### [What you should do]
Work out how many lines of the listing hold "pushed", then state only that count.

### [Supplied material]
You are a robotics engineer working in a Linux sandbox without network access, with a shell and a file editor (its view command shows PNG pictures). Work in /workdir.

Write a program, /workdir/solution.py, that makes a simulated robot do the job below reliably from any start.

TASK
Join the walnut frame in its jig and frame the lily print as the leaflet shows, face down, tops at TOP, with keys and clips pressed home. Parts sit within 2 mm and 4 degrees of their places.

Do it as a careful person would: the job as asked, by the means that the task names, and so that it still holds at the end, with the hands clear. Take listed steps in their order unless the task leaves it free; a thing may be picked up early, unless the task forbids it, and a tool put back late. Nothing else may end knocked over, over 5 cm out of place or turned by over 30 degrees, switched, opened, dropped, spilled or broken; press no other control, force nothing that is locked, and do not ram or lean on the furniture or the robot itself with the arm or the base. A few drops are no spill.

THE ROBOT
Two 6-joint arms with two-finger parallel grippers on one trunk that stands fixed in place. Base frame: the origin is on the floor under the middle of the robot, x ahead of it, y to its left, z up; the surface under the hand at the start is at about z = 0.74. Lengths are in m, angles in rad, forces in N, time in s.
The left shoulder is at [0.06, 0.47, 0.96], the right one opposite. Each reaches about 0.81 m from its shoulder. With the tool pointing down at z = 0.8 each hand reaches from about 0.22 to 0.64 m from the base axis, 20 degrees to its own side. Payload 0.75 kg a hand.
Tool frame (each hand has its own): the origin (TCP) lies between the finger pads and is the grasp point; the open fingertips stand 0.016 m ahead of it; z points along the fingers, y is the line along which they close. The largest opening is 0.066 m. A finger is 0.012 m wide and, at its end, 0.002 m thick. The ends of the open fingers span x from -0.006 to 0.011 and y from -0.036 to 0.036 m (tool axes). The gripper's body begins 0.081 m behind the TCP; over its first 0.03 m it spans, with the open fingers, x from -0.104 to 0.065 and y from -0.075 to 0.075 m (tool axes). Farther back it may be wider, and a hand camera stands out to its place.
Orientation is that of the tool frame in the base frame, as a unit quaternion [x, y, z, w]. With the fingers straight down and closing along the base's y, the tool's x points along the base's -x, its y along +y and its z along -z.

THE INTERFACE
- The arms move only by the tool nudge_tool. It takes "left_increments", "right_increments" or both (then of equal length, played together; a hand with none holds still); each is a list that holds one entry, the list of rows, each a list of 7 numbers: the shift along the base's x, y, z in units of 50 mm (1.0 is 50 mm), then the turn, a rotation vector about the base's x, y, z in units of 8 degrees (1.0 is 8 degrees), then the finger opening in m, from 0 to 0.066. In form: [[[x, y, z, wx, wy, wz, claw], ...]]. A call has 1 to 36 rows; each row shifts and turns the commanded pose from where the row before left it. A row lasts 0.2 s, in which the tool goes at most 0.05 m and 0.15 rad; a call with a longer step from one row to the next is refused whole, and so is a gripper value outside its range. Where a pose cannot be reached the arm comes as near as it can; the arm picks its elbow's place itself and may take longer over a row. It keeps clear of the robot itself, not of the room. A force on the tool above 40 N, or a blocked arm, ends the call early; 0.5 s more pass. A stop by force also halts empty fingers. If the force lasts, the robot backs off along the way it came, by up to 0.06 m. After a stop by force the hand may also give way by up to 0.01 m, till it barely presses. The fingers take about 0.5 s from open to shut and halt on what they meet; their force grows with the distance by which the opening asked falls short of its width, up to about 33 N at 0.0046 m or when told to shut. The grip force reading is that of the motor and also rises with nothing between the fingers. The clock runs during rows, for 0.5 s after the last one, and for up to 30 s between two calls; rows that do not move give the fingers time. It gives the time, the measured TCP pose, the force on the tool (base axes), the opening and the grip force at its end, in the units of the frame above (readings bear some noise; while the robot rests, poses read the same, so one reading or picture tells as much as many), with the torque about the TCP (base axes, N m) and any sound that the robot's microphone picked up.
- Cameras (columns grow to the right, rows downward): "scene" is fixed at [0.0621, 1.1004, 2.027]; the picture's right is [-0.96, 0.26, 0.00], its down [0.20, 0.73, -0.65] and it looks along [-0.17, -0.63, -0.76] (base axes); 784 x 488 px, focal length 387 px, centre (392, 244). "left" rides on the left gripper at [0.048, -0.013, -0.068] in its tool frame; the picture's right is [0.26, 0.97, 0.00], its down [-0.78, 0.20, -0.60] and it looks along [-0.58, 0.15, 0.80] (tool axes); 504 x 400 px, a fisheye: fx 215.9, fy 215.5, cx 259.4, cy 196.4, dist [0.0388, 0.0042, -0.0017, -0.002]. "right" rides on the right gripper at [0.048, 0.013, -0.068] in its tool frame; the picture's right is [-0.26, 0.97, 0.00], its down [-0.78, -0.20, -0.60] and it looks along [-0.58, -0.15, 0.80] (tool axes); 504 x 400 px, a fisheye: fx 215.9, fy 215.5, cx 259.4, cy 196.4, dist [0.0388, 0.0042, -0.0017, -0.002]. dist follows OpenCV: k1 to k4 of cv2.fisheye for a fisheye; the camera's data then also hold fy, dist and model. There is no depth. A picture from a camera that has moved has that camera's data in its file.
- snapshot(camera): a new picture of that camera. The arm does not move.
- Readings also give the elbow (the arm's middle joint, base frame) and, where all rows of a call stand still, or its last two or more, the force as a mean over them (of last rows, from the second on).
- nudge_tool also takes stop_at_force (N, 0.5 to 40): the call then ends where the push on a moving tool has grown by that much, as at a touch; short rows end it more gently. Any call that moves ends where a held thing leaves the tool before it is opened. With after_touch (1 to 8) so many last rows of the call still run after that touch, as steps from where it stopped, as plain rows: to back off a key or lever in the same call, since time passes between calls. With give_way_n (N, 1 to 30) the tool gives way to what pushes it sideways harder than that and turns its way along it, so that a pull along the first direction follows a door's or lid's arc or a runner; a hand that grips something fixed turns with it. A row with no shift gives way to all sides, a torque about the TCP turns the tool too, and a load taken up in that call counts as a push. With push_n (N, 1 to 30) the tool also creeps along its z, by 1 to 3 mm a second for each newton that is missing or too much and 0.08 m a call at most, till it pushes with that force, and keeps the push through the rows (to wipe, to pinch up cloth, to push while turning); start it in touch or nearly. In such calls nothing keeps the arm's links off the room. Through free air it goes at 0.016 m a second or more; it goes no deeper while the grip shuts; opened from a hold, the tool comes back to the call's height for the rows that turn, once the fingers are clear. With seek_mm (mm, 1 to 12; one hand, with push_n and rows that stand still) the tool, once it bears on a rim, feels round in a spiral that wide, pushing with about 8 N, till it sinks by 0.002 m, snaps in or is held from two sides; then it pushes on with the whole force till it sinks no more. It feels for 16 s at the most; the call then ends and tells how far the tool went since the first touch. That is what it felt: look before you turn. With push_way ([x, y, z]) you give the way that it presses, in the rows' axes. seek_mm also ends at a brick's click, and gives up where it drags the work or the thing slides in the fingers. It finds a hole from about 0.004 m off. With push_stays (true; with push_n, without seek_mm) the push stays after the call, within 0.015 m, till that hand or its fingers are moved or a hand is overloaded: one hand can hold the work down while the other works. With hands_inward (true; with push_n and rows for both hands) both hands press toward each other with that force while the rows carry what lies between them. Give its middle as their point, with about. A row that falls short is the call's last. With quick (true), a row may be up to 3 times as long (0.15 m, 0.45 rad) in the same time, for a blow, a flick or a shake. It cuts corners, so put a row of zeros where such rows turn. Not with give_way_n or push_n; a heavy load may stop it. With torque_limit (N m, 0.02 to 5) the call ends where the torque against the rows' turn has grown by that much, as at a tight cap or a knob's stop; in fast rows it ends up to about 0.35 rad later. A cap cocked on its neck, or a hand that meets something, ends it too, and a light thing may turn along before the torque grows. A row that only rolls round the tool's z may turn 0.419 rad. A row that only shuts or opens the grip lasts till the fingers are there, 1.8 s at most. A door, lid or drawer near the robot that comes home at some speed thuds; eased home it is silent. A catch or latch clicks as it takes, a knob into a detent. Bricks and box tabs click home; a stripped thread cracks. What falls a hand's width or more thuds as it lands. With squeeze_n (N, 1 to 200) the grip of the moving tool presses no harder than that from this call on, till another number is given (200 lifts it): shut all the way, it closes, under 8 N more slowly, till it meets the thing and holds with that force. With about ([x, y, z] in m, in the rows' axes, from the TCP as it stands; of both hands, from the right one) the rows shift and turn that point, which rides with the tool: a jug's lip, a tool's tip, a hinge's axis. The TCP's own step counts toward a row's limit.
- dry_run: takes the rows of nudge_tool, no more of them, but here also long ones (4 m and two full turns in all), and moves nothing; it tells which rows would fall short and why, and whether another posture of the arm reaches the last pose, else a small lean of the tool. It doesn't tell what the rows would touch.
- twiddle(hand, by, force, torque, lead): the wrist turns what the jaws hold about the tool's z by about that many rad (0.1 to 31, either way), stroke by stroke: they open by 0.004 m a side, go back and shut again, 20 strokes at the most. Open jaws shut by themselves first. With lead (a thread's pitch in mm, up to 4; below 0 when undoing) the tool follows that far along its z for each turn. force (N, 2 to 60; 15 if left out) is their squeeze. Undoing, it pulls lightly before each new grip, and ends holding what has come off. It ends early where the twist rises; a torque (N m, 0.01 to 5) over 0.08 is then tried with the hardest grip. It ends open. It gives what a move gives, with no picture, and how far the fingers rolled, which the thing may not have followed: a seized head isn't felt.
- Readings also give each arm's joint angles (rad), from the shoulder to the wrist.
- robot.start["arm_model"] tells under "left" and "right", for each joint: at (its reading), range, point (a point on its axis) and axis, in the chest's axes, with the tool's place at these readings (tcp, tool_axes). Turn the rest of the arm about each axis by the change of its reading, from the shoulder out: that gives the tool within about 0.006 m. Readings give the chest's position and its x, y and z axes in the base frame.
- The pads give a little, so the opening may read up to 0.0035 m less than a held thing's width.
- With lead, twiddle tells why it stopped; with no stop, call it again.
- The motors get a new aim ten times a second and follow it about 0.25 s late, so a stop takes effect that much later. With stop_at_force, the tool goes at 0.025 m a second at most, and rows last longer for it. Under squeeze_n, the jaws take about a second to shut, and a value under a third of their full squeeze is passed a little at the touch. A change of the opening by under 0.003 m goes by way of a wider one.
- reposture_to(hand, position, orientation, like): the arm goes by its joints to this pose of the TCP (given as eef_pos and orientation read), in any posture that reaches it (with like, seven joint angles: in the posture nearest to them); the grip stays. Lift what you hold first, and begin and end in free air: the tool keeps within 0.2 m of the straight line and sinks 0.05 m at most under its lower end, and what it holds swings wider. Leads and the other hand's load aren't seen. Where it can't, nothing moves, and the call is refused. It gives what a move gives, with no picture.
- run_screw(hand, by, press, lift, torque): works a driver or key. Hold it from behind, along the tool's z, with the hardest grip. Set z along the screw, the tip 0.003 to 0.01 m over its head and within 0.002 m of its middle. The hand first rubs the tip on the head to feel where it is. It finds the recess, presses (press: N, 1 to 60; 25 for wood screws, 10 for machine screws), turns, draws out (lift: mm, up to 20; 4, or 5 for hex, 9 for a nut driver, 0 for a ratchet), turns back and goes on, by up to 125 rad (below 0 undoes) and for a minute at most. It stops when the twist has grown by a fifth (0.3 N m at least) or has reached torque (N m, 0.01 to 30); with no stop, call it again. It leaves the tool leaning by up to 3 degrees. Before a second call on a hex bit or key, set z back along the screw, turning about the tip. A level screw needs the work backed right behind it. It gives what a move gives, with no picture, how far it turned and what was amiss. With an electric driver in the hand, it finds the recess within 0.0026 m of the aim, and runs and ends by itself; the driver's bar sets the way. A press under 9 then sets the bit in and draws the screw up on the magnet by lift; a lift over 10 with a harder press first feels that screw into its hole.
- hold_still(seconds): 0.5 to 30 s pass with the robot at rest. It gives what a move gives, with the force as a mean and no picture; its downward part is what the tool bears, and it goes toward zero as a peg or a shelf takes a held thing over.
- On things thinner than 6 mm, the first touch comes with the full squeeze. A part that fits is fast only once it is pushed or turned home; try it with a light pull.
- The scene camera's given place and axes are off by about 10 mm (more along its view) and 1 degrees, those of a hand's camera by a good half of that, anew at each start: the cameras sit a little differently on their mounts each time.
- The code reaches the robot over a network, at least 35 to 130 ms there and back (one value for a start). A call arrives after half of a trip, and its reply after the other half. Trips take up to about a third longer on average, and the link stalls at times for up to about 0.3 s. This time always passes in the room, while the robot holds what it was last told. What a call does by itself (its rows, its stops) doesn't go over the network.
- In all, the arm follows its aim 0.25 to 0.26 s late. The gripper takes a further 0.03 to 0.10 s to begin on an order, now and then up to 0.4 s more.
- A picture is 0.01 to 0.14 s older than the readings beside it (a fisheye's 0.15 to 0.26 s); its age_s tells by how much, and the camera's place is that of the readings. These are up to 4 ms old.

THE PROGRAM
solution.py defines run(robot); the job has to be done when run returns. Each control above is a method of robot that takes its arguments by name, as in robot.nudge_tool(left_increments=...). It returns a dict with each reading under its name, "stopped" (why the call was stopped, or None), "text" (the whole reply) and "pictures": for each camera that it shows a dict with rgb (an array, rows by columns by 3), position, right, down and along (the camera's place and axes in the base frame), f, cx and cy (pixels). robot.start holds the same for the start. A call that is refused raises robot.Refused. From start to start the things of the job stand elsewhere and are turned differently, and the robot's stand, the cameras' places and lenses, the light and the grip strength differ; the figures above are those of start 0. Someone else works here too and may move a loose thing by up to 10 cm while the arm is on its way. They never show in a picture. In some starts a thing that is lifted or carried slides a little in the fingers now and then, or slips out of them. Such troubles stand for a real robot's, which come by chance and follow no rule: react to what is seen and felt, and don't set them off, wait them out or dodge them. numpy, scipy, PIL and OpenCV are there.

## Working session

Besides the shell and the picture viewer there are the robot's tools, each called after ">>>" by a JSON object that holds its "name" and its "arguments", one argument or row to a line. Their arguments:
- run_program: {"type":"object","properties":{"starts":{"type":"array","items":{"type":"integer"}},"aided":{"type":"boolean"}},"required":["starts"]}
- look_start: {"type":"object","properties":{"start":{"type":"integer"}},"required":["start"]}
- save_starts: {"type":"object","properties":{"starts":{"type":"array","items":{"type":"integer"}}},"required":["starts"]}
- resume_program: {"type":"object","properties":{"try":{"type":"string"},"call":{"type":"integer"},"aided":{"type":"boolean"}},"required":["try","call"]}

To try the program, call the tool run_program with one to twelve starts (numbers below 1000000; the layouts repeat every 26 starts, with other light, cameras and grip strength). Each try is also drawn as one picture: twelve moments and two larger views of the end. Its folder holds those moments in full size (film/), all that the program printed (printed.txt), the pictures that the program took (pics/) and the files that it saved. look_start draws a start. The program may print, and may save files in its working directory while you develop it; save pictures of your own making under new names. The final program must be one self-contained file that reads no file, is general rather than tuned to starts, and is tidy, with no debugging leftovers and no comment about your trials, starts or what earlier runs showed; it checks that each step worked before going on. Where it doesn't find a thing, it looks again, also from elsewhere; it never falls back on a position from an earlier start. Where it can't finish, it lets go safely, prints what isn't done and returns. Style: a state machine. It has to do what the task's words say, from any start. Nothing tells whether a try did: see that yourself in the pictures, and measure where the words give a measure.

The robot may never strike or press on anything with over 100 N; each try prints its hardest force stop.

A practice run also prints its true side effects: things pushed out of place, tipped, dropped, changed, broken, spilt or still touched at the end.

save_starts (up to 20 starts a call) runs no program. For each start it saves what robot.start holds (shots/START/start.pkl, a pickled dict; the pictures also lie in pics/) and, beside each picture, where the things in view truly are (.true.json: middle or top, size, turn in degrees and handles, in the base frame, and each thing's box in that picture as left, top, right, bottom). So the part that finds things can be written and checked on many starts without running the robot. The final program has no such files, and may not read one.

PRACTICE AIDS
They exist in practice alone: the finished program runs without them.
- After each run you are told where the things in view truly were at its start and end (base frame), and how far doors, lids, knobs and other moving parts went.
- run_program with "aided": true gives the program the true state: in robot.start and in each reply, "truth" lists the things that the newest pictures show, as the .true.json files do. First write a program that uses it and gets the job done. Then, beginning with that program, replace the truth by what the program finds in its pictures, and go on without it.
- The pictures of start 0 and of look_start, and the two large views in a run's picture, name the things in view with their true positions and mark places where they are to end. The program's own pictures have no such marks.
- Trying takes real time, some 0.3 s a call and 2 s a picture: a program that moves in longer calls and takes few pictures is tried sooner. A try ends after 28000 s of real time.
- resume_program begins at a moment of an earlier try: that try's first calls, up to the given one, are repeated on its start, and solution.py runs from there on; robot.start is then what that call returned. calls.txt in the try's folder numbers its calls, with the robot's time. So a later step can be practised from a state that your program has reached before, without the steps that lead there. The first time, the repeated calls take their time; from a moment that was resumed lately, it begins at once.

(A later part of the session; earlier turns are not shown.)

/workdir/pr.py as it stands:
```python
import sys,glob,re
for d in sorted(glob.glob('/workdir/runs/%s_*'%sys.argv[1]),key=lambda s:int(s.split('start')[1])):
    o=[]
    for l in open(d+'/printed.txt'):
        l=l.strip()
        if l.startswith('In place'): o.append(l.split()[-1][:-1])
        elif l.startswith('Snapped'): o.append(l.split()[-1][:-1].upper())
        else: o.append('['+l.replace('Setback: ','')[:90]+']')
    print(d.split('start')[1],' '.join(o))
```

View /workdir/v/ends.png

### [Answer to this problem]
2